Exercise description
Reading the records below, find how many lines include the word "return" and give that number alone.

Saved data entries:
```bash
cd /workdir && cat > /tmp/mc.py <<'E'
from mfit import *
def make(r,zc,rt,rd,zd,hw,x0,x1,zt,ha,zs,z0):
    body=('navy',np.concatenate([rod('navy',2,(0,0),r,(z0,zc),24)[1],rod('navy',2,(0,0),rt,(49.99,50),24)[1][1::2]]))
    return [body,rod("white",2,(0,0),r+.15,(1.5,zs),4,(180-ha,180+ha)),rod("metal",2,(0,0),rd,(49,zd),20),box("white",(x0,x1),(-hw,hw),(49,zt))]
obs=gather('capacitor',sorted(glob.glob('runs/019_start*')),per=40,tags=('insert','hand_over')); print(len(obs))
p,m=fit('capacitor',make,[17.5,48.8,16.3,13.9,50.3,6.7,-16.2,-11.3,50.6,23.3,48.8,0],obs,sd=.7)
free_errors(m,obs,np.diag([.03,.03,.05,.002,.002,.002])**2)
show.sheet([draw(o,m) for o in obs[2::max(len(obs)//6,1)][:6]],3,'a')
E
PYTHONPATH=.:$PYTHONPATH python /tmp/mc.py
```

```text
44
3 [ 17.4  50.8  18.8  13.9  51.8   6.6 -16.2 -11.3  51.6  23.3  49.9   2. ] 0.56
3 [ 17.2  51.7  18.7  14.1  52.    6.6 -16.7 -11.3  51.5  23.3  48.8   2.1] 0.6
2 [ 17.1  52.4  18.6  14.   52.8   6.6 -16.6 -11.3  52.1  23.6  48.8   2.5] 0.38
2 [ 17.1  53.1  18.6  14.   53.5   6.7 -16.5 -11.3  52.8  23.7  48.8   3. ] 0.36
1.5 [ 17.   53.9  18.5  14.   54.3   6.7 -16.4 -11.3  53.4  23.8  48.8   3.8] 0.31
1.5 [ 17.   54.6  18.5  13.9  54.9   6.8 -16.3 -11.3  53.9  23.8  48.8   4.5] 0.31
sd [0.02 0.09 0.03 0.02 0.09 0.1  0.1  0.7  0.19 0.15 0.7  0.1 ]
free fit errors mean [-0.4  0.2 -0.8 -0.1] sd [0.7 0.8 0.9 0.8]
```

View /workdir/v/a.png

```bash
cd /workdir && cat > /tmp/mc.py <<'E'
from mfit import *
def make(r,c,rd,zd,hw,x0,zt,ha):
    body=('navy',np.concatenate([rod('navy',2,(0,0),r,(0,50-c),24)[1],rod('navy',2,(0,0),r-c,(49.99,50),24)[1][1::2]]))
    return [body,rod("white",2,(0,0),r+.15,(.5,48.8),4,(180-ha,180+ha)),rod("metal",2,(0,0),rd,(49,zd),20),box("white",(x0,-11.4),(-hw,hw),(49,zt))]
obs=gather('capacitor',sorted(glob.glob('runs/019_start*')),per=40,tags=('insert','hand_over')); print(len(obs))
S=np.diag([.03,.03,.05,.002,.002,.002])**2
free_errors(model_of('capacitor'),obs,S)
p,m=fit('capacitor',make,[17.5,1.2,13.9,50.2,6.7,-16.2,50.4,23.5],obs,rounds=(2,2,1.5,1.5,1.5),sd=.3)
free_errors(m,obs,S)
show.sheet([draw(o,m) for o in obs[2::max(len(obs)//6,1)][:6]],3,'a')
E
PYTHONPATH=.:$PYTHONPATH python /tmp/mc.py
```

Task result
2